Как-то утром (это было во время каникул) мне довелось услышать разговор между матерью и Петрашку. Мне показалось, что разговор этот звучит как-то странно. Поскольку и мать и Петрашку были абсолютно спокойны, я решила, что необычность их тона — всего лишь игра моего воображения. Тут же забыв об этом, я вышла во двор где на цементных ступеньках лестницы меня поджидали друзья с соседней улицы. Через час мы перешли играть в передний двор, где находились старые склады, разрушенные деревянные сараи, заваленные самым невероятным хламом. Нас притягивал полумрак этих деревянных пещер, где мы сооружали подземные ходы и тайники. Укрываясь от ровного и яркого дневного света, здесь мы стремились создать для себя таинственный и совершенно обособленный мир. Эти прогнившие склады мы уже знали вдоль и поперек, но воображали, что где-то, в каком-нибудь еще неведомом нам уголке находится что-то совершенно неожиданное, и, хотя мы облазили эти склады сверху донизу много раз и не нашли ничего особенного, наша вера в таинственное оставалась непоколебимой. В этих сараях мы придумывали самые различные игры: то мы пробирались по подземным ходам, проделанным нами, то отсиживались в неприступных башнях.

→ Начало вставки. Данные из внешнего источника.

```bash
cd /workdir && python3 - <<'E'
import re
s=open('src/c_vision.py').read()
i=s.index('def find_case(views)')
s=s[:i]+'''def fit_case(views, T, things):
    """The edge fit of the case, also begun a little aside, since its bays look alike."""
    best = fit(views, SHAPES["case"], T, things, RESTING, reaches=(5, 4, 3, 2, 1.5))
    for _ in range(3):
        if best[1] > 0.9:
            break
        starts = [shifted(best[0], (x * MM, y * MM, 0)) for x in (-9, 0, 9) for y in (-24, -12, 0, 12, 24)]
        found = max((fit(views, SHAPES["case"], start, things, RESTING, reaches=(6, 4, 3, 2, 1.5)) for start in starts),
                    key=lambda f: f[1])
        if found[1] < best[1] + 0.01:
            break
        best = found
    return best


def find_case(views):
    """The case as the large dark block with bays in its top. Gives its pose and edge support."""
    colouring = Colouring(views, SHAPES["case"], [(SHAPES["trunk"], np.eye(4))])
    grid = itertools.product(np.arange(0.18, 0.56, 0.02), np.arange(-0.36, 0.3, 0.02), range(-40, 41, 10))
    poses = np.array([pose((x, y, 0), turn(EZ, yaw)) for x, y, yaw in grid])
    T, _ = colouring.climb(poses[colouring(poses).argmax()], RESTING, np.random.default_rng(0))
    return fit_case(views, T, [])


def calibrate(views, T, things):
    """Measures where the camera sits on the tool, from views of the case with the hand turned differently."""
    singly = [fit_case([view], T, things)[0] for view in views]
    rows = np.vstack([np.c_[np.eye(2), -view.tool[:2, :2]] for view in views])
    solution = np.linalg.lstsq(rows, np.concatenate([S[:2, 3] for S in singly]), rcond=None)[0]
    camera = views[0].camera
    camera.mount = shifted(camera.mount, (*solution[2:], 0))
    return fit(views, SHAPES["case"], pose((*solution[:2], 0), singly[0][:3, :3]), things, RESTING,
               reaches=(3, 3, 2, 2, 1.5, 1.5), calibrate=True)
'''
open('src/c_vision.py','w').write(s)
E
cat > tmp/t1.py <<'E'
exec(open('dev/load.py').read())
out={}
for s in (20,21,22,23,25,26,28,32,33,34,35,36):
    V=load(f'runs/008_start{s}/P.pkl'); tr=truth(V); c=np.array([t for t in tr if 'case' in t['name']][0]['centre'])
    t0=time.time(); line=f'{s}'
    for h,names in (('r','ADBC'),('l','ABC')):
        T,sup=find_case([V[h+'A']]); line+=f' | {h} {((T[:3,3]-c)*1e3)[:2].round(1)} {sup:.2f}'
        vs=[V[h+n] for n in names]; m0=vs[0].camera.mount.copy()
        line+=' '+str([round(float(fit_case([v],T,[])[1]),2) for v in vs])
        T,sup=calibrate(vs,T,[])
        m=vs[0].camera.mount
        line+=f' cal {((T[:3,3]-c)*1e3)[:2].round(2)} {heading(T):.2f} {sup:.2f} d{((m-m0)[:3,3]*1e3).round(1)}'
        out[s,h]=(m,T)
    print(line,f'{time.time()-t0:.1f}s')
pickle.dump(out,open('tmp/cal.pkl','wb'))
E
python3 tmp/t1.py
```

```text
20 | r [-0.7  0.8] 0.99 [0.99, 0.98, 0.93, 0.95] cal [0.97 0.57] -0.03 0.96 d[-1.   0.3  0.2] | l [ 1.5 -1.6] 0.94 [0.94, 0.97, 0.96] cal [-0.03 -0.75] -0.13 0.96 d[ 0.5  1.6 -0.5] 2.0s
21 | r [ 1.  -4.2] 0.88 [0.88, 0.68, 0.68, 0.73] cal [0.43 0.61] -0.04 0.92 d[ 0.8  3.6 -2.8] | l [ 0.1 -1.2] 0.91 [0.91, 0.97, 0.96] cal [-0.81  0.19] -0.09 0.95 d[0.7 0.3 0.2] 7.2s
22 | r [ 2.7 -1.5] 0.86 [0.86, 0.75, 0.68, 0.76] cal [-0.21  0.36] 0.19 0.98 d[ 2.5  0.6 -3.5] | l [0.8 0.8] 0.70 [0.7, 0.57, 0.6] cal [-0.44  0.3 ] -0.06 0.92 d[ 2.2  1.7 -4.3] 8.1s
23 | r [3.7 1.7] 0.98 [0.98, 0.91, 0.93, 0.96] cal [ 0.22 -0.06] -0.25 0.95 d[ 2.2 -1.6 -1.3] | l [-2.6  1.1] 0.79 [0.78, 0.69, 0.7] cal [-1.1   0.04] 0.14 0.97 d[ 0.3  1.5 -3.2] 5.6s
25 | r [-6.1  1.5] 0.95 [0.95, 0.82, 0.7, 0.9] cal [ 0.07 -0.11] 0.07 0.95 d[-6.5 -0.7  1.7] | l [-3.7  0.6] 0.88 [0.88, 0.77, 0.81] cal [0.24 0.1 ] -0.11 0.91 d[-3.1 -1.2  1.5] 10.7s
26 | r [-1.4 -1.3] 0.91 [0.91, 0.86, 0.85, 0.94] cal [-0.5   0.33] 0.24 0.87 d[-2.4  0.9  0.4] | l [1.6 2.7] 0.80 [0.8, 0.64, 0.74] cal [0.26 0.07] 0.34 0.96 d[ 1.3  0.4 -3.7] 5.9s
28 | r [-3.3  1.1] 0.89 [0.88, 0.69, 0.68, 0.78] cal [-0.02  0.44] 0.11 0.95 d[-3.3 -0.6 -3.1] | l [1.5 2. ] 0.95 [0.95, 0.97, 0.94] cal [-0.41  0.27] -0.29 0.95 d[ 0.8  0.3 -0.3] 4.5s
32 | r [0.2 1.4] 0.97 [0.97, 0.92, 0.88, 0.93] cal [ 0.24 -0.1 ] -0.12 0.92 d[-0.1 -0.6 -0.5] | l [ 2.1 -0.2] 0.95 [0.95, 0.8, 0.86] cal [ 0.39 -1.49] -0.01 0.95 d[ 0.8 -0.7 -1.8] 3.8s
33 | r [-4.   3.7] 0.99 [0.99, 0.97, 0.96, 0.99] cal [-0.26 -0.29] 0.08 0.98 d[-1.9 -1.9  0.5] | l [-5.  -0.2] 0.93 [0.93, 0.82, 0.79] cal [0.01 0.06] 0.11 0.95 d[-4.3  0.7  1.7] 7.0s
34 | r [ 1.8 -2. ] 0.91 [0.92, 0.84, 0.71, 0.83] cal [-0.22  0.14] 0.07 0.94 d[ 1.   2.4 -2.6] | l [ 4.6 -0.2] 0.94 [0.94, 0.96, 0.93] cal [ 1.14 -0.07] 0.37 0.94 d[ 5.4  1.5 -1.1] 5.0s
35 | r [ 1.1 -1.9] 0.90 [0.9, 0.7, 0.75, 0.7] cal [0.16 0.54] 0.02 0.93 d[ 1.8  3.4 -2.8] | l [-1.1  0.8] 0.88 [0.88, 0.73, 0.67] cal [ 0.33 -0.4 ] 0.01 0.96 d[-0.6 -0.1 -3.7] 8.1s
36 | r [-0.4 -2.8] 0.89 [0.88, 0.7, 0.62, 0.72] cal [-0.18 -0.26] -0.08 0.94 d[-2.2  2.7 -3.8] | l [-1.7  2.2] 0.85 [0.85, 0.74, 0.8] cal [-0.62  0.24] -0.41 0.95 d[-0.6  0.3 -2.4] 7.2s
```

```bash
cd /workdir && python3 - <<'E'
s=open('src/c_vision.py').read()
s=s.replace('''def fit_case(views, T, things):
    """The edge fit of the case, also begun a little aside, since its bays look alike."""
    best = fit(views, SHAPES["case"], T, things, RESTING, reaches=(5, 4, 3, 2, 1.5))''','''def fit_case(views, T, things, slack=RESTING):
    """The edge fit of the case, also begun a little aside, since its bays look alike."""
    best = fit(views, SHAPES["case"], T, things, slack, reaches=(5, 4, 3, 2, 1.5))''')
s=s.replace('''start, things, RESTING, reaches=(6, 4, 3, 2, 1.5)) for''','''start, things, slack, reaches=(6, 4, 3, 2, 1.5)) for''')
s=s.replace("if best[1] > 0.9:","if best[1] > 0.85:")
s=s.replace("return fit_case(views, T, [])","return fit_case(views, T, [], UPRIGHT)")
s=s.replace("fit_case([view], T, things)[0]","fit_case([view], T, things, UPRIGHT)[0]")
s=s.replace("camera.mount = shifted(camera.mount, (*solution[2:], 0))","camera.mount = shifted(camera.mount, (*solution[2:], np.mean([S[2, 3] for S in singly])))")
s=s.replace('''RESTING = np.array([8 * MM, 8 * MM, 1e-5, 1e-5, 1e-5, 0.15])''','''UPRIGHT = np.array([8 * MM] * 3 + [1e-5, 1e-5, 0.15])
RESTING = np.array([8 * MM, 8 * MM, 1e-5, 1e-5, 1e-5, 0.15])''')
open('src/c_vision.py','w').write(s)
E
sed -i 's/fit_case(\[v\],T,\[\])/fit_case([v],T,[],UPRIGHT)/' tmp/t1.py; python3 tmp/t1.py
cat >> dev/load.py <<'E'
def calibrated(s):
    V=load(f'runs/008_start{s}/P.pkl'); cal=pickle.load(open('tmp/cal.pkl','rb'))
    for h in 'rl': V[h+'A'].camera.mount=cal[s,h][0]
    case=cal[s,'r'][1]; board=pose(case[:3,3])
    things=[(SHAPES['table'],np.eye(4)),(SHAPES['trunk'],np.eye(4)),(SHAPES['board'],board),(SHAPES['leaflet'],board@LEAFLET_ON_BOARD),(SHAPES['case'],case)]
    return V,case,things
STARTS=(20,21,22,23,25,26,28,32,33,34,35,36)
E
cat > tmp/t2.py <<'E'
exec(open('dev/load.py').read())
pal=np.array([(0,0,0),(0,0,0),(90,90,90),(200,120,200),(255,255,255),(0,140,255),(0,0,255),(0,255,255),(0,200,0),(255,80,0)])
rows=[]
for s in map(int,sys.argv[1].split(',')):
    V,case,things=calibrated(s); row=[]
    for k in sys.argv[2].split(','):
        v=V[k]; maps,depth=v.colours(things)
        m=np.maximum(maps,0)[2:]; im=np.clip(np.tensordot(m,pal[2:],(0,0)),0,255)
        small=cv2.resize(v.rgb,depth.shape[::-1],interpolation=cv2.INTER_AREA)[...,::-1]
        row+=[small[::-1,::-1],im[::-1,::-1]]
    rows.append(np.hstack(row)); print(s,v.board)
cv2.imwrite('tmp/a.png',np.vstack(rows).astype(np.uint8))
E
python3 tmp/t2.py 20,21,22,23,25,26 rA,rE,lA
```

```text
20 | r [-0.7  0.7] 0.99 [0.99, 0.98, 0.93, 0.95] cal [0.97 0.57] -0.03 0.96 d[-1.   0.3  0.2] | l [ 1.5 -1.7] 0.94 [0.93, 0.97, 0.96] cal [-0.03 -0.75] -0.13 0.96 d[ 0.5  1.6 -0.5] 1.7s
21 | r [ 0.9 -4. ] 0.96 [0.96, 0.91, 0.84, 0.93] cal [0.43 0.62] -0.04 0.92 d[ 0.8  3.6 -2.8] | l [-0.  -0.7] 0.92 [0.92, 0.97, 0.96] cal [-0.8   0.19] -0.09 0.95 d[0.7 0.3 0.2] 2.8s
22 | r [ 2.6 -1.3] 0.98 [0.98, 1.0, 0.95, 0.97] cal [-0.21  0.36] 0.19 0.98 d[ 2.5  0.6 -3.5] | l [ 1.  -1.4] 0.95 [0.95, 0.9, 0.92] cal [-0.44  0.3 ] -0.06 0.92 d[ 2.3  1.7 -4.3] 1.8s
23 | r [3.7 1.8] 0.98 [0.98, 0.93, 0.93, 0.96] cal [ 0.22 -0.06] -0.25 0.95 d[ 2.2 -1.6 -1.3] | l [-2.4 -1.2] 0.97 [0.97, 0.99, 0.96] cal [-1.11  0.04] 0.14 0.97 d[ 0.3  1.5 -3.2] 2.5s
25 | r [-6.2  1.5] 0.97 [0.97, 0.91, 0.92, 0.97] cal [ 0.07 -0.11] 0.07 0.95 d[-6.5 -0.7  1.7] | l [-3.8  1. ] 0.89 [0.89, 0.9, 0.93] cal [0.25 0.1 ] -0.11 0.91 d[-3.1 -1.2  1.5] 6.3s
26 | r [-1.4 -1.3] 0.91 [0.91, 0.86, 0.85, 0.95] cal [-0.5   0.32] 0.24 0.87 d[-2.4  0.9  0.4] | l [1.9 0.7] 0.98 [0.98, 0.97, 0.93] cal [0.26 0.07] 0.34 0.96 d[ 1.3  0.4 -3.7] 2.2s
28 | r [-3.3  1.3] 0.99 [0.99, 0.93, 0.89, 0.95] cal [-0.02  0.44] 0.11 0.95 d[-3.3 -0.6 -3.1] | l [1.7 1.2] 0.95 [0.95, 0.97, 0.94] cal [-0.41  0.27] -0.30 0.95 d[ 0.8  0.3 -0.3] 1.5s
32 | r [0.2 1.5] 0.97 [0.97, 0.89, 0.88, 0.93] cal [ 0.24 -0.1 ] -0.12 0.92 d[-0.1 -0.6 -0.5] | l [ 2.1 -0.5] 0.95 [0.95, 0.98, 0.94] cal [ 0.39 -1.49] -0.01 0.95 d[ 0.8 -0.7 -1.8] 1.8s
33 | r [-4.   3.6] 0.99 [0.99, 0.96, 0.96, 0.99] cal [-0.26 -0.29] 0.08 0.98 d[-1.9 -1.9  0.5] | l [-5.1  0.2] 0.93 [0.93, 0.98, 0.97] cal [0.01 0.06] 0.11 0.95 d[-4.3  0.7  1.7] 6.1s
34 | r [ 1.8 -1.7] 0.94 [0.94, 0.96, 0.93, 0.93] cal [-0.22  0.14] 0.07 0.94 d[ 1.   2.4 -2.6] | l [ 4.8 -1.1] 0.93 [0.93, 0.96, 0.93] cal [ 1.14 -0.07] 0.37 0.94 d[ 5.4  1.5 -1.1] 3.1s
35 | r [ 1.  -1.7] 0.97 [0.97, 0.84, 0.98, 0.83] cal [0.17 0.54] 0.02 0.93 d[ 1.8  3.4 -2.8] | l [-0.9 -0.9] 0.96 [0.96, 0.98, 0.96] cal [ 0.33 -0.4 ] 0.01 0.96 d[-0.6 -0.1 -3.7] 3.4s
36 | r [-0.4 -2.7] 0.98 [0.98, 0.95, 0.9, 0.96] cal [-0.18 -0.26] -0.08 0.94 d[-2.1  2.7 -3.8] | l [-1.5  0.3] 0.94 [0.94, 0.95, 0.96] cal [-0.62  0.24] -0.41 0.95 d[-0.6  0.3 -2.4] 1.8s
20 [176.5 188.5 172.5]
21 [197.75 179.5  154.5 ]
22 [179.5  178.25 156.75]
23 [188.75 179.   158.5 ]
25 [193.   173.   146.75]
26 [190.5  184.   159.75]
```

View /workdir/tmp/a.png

Во время всех этих игр среди полутьмы, рассеченной пыльными полосами света, каждому нашему движению и жесту придавало особую многозначительность существование чего-то чудесного, чего мы еще не нашли, но что обязательно должно было быть в этом скопище ненужного и невообразимого старья.
В тот день, выбравшись из своей крепости, чтобы наполнить водой старое ведро и снова отнести его к себе в засаду, я увидела отца, который разговаривал с незнакомым человеком в шапке и синих полотняных штанах, похожим на мастерового. Отец стоял, прислонившись спиной к одному из трех молодых персиковых деревьев, которые росли во дворе, а мастеровой сидел перед ним на низенькой деревянной скамеечке и что-то чертил палкой на песке. Через некоторое время я снова вышла из сарая и увидела, как они измеряют плотницким метром стену позади мельницы. В этот момент во двор вышел Петрашку, одетый в свой неизменный белый запыленный халат, и все трое стали о чем-то разговаривать. Иногда до меня доносился сдержанный смех Петрашку. У Петрашку, кроме крутого и ясного лба, о котором я уже упоминала, примечательными были необычайно красивые руки, руки католического прелата, как говорила я про себя, за которыми он ухаживал с особой тщательностью. Когда ему приходилось служить в соборе, в котором служил и епископ, он держал их перед собой, словно драгоценные предметы, сделанные из хрупкого, тонкого материала.
Через некоторое время я вошла в дом. Мастерового уже не было, а мать, отец и Петрашку вели какой-то необычный спор. Я сразу же поняла: они обсуждают что-то важное.
Мельница уже проработала часа два, и теперь Петрашку остановил ее до вечера, дожидаясь новых клиентов.